Abdallah Bounfour est Professeur de littérature berbère à l’INALCO (Langues’O) à Paris. Il a beaucoup écrit sur les langues du Maghreb. Il effectue actuellement un séjour de recherche à Agadir, rattachée à l’Institut Français, partenaire du festival Timitar qui accueille cette semaine le Festival du film musical et une table-ronde sur "tachelhit, langue de création actuelle". Son ambition : « Je voudrais réaliser un livre sur ce mouvement, témoigner de ce que j’ai pu vivre de l’intérieur, lors de mes séjours, puisque je collabore à Timitar cette année ; je réalise actuellement des entretiens avec des acteurs de ce mouvement et j’observe ». Au milieu de ces entretiens, A. Bounfour répond à ces trois questions du Journal.
--Lors d’un récent débat que vous avez animé à Agadir sur « tachelhit », vous avez qualifié de « movida » le mouvement que connaît actuellement le Maroc. Vous avanciez comme argument la création qui semble foisonner en tachelhit. Mais est-ce suffisant pour parler de « movida » ?

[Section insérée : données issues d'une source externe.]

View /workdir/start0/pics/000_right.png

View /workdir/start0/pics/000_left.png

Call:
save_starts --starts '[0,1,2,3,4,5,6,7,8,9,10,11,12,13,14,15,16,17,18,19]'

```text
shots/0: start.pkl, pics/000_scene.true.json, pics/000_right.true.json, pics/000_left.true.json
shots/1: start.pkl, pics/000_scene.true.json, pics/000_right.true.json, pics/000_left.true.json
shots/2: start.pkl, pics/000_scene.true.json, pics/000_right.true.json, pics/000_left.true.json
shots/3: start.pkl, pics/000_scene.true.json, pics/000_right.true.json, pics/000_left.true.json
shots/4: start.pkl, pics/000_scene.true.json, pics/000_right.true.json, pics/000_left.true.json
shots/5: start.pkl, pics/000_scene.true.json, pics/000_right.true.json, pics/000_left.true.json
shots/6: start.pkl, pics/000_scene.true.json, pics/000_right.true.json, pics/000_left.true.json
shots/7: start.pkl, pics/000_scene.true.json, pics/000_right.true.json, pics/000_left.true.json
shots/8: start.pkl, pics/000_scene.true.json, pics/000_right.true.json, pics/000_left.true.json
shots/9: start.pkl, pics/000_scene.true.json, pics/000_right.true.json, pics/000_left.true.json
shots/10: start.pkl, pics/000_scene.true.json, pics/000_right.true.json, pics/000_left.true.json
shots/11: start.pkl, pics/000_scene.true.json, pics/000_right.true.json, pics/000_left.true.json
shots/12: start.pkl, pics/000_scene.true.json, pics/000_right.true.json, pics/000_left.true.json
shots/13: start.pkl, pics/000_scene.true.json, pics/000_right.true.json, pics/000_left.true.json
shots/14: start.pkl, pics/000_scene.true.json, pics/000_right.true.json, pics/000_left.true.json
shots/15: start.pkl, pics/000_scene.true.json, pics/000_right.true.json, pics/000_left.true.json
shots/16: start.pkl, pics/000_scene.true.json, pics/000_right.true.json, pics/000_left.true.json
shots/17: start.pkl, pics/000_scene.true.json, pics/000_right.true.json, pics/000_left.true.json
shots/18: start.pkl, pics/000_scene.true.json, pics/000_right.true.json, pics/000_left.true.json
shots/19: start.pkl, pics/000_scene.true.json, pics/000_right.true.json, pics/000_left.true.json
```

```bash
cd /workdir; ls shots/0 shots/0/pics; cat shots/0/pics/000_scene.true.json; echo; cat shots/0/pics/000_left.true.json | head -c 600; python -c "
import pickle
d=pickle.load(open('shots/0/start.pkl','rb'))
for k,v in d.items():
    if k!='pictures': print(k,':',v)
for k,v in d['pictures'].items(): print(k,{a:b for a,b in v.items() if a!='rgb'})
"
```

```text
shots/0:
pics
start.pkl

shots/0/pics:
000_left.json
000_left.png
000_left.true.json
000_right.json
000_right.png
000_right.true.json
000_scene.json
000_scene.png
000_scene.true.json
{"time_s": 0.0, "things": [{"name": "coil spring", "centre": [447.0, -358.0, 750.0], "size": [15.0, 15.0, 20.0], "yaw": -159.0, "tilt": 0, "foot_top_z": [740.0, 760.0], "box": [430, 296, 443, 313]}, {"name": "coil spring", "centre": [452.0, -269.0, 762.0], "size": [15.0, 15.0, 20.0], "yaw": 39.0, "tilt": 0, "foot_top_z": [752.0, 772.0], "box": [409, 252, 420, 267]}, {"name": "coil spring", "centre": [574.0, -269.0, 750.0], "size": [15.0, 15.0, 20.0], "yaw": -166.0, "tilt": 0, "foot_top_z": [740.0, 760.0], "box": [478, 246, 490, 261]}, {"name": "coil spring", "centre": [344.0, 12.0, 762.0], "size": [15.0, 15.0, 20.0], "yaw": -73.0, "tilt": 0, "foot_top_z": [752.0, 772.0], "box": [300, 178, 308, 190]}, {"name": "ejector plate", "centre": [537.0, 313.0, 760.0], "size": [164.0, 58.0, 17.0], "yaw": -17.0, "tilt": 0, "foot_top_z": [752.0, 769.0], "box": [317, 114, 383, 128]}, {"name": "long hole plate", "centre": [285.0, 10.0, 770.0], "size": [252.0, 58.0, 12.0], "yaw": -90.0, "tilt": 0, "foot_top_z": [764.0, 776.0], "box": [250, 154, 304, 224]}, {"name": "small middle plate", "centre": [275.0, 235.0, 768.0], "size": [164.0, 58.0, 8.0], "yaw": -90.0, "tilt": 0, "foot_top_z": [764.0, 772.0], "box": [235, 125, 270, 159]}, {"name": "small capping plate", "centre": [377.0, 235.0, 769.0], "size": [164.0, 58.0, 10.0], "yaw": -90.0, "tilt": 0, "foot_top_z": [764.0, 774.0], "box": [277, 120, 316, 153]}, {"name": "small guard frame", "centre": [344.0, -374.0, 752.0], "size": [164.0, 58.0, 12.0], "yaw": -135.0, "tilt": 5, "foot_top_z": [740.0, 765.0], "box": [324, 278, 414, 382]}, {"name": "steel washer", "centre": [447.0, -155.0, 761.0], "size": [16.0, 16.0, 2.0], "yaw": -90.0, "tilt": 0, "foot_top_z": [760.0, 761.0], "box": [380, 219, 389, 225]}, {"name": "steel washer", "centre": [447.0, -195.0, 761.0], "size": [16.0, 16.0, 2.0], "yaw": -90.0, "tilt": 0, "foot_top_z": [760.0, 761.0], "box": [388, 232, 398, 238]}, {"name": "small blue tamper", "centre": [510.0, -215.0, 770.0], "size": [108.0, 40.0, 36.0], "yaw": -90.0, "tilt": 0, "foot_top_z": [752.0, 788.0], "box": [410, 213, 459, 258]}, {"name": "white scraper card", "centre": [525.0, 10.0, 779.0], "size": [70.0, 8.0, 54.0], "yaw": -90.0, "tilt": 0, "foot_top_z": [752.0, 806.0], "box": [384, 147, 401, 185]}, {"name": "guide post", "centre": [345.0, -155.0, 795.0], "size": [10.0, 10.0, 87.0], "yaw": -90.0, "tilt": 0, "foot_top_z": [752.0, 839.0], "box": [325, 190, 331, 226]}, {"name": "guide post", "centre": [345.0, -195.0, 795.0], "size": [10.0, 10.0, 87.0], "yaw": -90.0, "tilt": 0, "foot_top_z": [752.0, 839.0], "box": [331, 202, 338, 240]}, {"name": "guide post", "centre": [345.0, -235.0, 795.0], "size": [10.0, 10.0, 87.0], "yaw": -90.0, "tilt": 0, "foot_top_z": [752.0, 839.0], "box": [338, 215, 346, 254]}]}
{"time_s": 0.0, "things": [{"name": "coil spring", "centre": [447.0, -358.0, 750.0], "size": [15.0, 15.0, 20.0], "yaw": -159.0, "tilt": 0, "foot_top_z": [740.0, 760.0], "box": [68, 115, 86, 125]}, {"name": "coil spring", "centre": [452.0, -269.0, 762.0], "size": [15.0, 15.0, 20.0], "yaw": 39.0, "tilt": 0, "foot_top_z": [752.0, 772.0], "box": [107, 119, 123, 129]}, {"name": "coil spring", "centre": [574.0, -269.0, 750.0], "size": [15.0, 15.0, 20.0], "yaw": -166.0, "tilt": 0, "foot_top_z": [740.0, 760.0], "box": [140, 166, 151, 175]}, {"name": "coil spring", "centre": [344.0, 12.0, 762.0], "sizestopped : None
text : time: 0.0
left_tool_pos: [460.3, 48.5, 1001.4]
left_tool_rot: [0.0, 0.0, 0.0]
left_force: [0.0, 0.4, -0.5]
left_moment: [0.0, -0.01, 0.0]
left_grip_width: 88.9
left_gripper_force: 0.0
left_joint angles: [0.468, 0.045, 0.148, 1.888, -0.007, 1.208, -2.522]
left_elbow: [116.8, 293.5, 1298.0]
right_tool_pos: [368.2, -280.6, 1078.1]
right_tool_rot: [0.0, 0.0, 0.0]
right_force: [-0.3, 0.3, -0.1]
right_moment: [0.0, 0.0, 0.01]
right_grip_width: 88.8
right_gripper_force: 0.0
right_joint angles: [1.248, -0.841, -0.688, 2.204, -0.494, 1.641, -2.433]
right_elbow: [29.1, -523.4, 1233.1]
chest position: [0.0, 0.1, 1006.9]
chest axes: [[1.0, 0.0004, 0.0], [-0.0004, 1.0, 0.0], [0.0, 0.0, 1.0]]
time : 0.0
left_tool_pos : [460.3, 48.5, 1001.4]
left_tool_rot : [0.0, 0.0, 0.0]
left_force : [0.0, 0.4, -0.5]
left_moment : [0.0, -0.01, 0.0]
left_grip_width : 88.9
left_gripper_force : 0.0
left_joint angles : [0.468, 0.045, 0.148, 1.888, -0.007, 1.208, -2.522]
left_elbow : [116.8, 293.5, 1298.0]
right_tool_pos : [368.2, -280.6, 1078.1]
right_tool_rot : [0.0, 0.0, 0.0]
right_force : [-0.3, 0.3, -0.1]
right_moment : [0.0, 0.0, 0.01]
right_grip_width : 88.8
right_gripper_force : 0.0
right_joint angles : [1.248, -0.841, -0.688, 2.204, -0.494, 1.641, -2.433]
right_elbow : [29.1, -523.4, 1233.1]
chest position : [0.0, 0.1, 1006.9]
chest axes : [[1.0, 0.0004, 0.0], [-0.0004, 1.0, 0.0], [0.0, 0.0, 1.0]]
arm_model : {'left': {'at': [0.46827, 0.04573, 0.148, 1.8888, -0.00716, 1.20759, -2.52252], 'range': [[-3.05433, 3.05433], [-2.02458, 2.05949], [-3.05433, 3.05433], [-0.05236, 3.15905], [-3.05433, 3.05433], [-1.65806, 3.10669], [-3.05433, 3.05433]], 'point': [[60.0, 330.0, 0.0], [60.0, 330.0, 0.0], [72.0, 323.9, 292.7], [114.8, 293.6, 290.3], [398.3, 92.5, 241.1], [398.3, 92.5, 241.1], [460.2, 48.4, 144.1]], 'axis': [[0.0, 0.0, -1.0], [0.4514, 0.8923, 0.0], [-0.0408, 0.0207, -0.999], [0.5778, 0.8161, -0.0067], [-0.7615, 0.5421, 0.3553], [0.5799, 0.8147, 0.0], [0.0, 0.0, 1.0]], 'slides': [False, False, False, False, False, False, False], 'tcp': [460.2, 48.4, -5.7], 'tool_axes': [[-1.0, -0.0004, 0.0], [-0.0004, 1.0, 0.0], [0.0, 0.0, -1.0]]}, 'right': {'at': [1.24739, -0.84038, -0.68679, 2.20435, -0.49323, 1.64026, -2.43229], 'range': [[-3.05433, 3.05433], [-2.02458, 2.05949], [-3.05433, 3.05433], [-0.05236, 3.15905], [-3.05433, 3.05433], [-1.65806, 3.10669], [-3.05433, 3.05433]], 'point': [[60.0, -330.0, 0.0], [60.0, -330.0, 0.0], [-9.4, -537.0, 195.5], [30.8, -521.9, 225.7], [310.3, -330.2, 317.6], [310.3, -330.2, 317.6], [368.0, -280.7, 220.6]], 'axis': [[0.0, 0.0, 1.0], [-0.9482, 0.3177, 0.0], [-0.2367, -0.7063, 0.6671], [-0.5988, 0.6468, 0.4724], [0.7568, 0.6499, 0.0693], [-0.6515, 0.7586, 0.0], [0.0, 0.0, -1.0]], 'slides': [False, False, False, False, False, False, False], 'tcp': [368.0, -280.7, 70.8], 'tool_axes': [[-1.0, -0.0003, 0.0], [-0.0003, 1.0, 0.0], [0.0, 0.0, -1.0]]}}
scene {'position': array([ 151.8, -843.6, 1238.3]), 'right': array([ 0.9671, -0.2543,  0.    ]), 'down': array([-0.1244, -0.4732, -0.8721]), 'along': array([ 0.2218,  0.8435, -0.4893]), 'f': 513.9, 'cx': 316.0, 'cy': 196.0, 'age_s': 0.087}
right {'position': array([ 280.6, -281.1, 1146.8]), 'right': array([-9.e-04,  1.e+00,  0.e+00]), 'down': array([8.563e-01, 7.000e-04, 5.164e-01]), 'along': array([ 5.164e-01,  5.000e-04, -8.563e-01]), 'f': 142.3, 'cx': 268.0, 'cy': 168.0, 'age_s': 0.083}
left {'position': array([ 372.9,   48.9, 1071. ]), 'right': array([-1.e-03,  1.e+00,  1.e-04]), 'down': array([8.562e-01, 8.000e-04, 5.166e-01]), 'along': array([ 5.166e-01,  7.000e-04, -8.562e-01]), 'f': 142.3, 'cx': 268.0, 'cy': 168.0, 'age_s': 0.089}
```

-En réalité, je me suis seulement demandée si on pouvait parler de « movida » pour décrire ce qui est en train de se passer dans la région du Sous depuis 2003. Je ne pense pas que l’on puisse calquer ce terme sur la situation marocaine, mais par contre, je suis sûre qu’il y a une forme de mouvement culturel... Il reste à lui trouver un nom... s tchelhit... Je cherche encore. Pour moi, ce phénomène est initié par des festivals comme Timitar ou celui de Tiznit, c’est-à-dire par une nouvelle scène musicale qui est en émergence et qui est accompagnée par tout un mouvement social et culturel qui invente au quotidien un nouveau mode de fonctionnement, vie associative, bénévolat, sponsoring par de grandes entreprises, etc. Timitar ne se conçoit pas non plus sans l’art de l’image, l’infographie, l’affiche, les T-shirts collectors que tout le monde porte dès les beaux jours venus, le spot, le documentaire. Grâce à Timitar, aux contacts et aux partenariats qu’il a pu tisser à l’étranger avec des Festivals amis (Garorock en France, mais aussi l’Espagne, La Grande-Bretagne ou l’Italie), des groupes de la grande scène internationale viennent désormais à Agadir. L’importance de tachelhit dans les compositions des jeunes groupes montants est essentielle et permet de traduire des émotions artistiques qu’aucune autre langue ne pourrait exprimer. Alors, "movida" ??? Je ne sais pas...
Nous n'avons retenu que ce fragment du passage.